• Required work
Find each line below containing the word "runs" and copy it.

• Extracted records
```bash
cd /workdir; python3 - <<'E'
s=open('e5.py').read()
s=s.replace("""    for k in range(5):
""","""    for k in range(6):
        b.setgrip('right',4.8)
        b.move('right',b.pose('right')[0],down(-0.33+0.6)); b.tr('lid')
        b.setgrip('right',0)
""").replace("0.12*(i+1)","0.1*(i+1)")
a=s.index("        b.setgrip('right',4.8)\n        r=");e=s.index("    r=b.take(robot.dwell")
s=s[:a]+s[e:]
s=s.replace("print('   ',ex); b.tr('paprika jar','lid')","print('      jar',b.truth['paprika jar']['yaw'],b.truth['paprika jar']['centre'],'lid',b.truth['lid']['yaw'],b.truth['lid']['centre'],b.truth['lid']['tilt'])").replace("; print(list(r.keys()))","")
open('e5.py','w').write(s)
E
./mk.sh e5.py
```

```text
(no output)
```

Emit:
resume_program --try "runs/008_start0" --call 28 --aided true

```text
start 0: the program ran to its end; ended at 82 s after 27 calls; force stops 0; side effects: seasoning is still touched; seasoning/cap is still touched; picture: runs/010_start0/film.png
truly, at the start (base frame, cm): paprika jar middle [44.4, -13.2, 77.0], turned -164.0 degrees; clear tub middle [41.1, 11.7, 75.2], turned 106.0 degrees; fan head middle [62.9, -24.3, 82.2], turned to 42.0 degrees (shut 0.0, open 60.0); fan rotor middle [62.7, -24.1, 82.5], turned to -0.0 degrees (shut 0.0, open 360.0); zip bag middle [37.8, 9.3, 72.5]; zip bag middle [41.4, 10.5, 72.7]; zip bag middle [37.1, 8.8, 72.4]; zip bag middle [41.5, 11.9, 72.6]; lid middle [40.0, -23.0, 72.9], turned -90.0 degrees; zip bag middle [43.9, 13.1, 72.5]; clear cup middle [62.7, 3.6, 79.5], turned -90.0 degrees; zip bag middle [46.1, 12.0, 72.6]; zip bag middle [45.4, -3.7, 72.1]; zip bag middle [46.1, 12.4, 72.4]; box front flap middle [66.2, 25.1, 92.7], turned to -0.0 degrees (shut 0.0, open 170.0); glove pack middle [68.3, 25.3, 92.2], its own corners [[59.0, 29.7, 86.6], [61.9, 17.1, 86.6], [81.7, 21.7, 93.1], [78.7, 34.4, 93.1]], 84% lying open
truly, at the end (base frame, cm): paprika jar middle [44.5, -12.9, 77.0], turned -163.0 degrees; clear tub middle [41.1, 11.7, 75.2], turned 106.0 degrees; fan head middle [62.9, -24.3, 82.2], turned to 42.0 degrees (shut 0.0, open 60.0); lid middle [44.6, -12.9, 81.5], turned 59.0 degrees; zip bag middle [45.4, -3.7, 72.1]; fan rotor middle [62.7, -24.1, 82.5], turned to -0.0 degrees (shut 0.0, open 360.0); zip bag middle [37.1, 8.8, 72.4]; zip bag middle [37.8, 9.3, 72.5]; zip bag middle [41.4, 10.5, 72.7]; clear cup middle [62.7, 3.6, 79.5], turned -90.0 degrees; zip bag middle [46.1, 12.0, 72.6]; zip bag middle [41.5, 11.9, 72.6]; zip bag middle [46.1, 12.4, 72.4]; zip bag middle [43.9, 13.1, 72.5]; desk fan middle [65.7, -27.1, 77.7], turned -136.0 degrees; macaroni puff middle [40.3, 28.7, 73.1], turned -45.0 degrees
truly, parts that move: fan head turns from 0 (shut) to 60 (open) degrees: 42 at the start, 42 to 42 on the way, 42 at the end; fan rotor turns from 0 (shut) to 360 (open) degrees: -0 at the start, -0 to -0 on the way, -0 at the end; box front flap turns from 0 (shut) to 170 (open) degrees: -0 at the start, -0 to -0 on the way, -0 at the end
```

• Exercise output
resume_program --try "runs/008_start0" --call 28 --aided true
start 0: the program ran to its end; ended at 82 s after 27 calls; force stops 0; side effects: seasoning is still touched; seasoning/cap is still touched; picture: runs/010_start0/film.png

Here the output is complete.